Every transaction is recorded to the penny, so Dad has a paper trail to thrust at Mum, I mean, That Woman, when she returns for half his house.
We spend a lot of time staring at this chart. As though it’s a magic eye picture that will someday reveal a hidden pony or dolphin. Here, we receive regular ultimatums and always a choice: purchase sweets from the cupboard or pay down our debt chart. The only line items struck off so far are refunds for dodgy sweets, like when I have to say “Um, Dee’s shrimp doesn’t have a head. Shouldn’t it be half a penny?” Dad lives ten years in the past, so he thinks the half penny still exists. Though, I’d never dare openly tease him about money.

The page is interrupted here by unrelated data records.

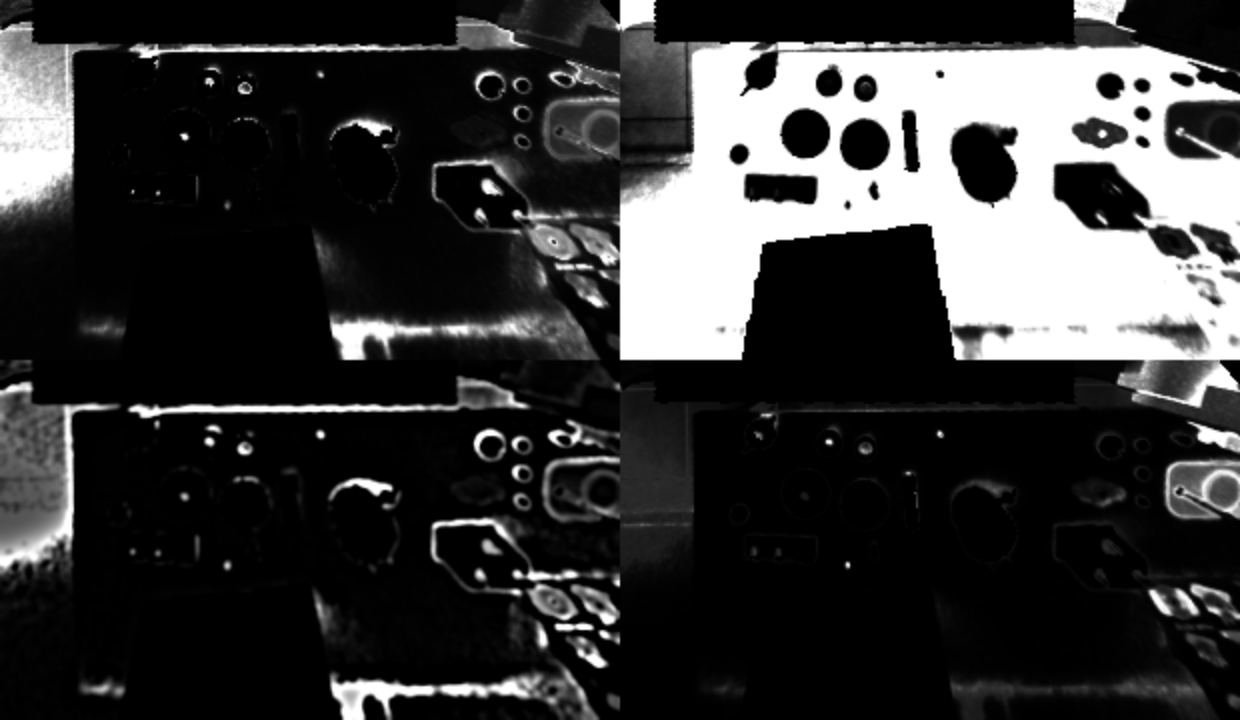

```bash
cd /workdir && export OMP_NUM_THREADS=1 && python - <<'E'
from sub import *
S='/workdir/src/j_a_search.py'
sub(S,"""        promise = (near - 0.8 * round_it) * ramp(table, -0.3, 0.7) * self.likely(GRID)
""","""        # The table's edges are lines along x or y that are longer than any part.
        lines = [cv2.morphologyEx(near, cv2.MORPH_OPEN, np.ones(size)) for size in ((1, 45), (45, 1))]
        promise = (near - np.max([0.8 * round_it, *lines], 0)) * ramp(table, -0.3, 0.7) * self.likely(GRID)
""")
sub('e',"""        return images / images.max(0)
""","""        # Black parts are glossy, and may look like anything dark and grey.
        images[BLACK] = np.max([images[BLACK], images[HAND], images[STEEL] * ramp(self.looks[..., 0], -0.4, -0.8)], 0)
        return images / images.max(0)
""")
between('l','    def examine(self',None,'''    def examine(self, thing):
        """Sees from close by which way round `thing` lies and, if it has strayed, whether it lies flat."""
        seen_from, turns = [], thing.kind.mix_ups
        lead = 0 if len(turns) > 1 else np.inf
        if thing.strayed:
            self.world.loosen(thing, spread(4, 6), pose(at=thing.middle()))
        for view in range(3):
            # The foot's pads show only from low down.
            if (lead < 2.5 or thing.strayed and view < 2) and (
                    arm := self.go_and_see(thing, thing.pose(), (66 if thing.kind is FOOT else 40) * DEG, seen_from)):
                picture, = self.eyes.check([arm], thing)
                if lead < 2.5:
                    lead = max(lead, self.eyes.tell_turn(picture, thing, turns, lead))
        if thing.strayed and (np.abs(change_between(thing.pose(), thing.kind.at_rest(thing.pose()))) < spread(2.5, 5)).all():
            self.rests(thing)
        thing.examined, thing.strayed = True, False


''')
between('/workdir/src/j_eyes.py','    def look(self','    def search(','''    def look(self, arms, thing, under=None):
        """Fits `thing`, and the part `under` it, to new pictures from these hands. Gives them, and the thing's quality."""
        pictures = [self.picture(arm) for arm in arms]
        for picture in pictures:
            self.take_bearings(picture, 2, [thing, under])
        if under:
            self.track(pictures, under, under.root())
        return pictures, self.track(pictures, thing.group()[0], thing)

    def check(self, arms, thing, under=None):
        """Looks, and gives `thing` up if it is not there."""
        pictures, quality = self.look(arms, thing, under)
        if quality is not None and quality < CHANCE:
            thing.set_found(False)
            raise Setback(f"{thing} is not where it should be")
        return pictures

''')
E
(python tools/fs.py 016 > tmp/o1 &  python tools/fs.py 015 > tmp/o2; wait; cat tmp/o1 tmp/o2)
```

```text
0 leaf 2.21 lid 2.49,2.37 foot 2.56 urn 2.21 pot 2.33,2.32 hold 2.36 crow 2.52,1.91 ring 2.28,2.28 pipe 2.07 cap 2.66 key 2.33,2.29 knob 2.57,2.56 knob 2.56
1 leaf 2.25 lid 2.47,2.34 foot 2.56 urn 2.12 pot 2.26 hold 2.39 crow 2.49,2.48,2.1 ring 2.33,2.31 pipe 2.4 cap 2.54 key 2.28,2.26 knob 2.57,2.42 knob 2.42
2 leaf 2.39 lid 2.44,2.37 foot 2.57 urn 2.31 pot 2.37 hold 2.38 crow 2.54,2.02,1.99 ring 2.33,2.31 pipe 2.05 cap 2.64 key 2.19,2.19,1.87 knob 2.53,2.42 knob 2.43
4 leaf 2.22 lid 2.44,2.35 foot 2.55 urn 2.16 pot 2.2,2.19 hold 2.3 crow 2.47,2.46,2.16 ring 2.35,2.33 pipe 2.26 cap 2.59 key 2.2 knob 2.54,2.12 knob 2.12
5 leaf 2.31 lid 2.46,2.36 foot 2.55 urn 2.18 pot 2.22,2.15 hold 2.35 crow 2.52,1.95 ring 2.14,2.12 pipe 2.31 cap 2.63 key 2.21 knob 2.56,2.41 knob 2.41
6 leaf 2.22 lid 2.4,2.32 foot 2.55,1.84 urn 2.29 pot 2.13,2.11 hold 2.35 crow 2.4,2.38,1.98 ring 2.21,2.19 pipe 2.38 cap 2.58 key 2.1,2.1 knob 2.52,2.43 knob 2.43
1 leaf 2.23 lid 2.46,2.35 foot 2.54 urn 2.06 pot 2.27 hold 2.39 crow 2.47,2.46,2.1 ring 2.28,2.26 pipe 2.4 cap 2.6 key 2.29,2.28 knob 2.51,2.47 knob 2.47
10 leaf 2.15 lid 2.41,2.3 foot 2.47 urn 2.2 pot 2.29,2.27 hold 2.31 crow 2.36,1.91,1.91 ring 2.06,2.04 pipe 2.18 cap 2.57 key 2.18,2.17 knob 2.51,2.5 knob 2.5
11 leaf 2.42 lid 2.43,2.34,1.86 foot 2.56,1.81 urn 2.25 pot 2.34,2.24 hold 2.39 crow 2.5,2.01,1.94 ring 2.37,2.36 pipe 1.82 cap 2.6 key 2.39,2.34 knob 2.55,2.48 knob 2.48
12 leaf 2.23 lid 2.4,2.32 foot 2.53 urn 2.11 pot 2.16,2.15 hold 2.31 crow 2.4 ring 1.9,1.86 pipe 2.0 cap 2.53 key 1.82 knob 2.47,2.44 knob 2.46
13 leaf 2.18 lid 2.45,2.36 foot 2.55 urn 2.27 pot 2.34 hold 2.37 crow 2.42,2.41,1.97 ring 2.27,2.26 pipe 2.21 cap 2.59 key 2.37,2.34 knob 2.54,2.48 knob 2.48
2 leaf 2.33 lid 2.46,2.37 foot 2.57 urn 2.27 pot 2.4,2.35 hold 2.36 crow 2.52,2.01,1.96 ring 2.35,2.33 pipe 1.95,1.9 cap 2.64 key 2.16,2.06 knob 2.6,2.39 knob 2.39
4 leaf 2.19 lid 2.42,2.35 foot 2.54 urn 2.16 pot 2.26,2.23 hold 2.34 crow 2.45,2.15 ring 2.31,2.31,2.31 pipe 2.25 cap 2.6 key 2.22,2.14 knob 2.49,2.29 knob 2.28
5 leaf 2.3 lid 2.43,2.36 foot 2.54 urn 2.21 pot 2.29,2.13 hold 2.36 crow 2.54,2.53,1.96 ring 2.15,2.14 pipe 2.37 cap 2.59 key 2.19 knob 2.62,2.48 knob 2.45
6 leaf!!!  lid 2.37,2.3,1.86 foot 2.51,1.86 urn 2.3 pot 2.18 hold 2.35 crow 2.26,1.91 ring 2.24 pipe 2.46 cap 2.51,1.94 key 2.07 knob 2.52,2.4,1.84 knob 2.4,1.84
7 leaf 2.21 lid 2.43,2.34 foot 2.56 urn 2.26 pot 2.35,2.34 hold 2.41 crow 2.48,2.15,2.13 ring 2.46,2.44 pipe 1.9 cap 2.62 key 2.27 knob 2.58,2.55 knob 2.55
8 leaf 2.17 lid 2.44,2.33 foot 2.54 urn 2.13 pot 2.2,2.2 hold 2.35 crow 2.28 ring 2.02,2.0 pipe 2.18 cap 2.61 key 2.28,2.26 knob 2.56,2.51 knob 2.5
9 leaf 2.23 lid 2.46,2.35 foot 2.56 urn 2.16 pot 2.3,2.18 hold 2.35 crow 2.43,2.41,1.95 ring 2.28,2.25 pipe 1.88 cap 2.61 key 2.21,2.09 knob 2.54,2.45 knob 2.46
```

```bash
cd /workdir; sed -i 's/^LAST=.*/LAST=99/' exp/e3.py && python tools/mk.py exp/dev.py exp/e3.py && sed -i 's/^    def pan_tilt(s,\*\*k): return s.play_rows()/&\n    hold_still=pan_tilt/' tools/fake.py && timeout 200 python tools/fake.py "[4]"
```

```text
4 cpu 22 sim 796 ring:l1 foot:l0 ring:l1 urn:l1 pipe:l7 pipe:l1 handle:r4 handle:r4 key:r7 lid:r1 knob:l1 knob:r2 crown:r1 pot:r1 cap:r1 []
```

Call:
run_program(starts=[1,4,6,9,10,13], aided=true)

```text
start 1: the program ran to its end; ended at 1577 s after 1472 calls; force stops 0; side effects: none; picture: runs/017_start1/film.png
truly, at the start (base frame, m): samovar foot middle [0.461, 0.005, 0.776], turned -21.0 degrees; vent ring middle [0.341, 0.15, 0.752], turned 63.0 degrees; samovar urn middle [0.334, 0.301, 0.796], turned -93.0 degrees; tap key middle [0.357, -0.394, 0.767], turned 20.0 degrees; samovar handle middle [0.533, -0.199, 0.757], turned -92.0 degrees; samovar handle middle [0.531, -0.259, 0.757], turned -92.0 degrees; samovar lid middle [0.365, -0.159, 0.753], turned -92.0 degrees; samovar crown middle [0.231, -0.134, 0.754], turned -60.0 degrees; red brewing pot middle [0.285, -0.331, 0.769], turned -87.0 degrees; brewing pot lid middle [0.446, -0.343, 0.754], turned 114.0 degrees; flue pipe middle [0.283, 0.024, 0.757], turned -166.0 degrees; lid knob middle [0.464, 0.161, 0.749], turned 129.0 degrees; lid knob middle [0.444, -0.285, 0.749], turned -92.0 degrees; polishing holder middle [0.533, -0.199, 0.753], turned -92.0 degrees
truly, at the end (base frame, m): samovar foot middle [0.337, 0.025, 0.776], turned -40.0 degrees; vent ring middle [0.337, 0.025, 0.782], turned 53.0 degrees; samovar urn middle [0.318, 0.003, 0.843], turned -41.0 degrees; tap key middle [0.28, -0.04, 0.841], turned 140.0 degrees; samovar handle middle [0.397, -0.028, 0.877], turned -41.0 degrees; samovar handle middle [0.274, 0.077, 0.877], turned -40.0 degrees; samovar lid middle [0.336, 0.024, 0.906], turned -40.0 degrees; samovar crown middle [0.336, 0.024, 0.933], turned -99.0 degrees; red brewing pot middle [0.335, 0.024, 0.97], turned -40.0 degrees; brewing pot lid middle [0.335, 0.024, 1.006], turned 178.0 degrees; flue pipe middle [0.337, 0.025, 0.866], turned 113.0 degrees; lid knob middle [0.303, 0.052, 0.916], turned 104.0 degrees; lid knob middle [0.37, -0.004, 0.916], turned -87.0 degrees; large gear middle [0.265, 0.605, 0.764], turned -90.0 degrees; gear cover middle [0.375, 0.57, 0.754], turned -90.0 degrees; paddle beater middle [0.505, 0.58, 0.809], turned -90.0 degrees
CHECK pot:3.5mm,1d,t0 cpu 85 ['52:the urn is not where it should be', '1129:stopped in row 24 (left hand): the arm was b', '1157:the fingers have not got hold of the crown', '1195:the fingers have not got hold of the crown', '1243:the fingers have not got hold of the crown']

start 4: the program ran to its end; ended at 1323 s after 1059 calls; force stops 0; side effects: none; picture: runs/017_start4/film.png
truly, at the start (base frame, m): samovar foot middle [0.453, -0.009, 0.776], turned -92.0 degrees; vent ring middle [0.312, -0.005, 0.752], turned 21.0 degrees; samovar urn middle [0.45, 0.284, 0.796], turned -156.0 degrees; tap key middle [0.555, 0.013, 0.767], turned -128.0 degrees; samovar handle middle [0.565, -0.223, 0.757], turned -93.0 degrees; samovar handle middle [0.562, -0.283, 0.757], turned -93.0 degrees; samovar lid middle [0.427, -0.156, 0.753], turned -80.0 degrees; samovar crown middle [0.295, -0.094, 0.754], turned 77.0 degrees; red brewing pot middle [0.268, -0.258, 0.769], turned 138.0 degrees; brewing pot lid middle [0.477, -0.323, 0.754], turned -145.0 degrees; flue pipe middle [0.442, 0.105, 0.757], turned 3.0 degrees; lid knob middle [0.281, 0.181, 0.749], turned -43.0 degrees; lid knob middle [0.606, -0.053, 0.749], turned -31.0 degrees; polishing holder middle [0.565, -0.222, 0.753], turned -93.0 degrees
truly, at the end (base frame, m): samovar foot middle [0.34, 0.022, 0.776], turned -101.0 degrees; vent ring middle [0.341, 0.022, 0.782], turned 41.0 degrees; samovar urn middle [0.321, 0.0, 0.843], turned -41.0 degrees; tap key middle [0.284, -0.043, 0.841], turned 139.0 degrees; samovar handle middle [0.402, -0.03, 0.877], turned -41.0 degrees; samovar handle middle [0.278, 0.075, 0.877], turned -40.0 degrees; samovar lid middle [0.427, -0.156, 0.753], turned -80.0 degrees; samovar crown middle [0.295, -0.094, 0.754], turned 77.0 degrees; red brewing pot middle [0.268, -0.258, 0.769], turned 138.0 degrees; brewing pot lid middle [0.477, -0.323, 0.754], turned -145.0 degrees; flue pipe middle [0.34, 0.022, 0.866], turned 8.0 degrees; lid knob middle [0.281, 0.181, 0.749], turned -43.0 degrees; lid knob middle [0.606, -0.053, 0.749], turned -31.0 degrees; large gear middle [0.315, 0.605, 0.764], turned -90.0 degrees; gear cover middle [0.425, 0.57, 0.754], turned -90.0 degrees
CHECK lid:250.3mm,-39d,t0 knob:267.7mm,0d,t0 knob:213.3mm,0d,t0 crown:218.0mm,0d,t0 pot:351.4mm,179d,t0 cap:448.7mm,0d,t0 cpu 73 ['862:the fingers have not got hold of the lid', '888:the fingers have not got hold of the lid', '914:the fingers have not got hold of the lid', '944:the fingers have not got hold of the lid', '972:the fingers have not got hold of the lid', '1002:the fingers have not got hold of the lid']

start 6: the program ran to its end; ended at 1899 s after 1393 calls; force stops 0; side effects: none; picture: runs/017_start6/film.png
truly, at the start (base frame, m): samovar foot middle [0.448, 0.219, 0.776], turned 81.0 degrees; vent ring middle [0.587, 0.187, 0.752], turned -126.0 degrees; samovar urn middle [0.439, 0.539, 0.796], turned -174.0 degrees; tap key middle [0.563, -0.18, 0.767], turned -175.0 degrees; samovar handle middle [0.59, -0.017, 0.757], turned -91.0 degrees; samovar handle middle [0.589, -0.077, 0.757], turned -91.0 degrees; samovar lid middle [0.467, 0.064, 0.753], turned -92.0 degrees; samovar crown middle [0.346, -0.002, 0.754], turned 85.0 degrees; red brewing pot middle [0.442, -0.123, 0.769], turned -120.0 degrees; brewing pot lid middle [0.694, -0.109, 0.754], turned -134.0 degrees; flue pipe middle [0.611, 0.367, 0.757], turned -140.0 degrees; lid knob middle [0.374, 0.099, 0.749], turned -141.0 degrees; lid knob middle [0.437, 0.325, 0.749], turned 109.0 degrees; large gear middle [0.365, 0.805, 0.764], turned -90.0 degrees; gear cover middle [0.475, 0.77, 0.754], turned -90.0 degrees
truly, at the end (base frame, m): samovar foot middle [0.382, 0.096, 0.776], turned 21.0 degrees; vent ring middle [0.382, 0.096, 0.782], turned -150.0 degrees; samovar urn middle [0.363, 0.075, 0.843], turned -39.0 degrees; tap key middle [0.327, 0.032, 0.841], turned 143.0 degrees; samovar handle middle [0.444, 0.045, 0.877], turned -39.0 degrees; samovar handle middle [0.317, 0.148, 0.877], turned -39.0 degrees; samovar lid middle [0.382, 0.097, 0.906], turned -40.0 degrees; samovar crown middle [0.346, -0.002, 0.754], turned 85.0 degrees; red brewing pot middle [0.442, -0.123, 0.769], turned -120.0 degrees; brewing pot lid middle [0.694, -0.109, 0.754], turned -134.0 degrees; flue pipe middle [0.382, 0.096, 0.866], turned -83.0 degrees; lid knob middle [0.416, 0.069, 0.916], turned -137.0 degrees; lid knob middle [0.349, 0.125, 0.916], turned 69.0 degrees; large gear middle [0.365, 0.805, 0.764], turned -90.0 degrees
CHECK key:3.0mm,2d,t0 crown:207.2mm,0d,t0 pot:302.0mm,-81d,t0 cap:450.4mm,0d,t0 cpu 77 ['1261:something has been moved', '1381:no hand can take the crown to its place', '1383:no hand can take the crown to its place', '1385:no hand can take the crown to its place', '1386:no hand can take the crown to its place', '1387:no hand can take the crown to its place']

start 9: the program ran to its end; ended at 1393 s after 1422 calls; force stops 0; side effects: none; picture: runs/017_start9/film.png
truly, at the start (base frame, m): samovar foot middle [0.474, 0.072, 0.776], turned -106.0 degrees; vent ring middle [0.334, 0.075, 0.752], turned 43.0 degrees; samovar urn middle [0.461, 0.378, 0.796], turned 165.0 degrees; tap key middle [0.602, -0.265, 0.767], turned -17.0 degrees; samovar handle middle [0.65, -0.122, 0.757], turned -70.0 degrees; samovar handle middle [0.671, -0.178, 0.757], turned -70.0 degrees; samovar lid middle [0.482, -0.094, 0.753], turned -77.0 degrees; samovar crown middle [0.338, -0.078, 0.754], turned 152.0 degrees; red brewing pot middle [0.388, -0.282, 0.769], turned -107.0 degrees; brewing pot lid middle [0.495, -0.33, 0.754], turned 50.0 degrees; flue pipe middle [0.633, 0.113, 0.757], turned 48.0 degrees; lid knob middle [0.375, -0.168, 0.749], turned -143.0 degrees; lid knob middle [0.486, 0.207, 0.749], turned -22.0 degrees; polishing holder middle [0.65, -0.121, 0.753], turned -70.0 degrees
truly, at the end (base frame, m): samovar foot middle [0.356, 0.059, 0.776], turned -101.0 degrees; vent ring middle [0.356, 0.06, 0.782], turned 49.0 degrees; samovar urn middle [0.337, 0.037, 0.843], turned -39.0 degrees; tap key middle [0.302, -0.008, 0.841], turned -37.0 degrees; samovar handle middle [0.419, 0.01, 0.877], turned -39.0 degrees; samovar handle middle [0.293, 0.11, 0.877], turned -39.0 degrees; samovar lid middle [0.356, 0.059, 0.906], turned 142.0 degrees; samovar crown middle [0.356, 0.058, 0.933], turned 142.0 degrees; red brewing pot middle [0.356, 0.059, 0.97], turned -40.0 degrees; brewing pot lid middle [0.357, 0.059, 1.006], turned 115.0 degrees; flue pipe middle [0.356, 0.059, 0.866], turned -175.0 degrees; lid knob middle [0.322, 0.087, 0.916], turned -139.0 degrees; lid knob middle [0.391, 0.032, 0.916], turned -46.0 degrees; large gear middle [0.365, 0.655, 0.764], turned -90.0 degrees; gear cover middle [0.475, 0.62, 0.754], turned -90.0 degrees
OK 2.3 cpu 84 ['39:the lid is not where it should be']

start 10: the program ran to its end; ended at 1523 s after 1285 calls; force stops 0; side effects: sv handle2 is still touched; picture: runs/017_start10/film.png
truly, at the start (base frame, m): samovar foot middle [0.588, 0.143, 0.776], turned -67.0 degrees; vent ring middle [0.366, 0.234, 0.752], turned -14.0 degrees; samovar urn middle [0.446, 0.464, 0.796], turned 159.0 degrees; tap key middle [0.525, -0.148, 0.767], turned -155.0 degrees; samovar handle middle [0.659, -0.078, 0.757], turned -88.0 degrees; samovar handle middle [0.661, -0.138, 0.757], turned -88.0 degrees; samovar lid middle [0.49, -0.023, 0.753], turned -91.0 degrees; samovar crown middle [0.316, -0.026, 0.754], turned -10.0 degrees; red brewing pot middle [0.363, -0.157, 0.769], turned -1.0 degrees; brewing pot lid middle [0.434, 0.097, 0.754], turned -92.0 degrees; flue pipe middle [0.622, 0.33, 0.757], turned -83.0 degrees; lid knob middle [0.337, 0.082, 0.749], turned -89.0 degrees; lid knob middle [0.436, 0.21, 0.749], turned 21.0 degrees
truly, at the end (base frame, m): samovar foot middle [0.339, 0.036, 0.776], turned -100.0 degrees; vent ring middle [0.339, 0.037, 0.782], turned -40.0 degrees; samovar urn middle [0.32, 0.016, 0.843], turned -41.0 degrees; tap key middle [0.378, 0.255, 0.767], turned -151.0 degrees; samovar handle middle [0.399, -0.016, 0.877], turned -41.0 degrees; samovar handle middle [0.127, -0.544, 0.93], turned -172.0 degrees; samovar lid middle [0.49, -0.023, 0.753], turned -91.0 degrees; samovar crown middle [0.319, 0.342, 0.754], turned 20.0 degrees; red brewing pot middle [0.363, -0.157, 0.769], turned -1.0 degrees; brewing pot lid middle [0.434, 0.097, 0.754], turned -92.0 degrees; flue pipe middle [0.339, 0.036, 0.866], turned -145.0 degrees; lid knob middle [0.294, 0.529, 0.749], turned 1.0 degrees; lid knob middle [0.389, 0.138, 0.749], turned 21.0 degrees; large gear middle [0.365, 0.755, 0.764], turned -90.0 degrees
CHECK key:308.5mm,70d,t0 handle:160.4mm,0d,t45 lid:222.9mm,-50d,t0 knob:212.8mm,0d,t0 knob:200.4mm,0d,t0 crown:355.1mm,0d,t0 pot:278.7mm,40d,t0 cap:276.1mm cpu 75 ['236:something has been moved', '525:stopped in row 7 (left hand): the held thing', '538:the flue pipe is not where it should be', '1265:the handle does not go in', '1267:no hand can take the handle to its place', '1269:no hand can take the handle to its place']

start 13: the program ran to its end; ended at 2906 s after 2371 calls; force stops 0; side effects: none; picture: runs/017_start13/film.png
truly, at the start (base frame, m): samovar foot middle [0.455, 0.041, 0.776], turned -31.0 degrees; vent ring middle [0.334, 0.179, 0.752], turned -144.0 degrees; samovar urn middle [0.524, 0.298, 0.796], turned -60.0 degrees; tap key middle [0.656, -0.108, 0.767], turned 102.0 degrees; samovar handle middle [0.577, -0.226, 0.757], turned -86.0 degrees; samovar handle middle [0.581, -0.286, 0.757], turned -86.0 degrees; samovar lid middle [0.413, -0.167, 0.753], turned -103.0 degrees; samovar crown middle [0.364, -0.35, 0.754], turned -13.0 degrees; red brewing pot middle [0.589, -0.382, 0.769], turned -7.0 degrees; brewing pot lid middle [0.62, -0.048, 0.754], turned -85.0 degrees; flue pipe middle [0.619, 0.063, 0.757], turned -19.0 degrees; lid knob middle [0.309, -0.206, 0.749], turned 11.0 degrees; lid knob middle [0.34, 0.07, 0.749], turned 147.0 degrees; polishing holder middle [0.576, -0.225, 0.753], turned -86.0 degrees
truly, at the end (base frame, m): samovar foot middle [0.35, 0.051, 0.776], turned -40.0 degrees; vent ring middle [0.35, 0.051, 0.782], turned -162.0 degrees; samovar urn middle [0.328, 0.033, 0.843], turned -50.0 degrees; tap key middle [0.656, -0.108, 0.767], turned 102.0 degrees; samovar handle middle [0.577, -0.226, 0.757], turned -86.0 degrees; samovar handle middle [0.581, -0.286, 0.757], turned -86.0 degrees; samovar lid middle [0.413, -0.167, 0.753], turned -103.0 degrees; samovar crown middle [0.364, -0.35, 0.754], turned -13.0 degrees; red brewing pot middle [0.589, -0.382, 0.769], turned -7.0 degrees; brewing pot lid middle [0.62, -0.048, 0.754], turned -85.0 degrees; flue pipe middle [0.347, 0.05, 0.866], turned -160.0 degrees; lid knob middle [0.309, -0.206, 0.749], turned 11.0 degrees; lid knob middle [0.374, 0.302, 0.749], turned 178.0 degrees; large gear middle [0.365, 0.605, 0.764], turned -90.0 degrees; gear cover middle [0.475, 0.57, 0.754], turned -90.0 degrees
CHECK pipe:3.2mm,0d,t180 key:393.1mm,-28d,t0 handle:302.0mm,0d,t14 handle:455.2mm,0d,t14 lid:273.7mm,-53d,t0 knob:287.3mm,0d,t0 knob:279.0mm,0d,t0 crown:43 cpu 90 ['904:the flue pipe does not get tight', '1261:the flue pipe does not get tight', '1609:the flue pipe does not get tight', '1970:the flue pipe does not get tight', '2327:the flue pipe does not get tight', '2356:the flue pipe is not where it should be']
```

I don’t see numbers any more. It really is a magic picture, only there are no animals, just Dad’s mental state.
Overcrowded entries appear with increasing frequency now we’re getting school letters and solicitor bills. Recently, my chart is full of stacked entries, which resemble my ex-best friend Sarah’s teeth. Teeth growing on top of other teeth on top of other teeth, a serious case of an overcrowded mouth, which she called Hyperdontia.
Pinned next to our chart is the most recent letter from Mum’s solicitor, dated May 12, 1994. It says “Fifty percent of the proceeds, as valued, will be payable to _ on the 28th of November 2003.” Every occurrence of Mum’s name struck through. With one stroke of Dad’s marker, Mum no longer exists.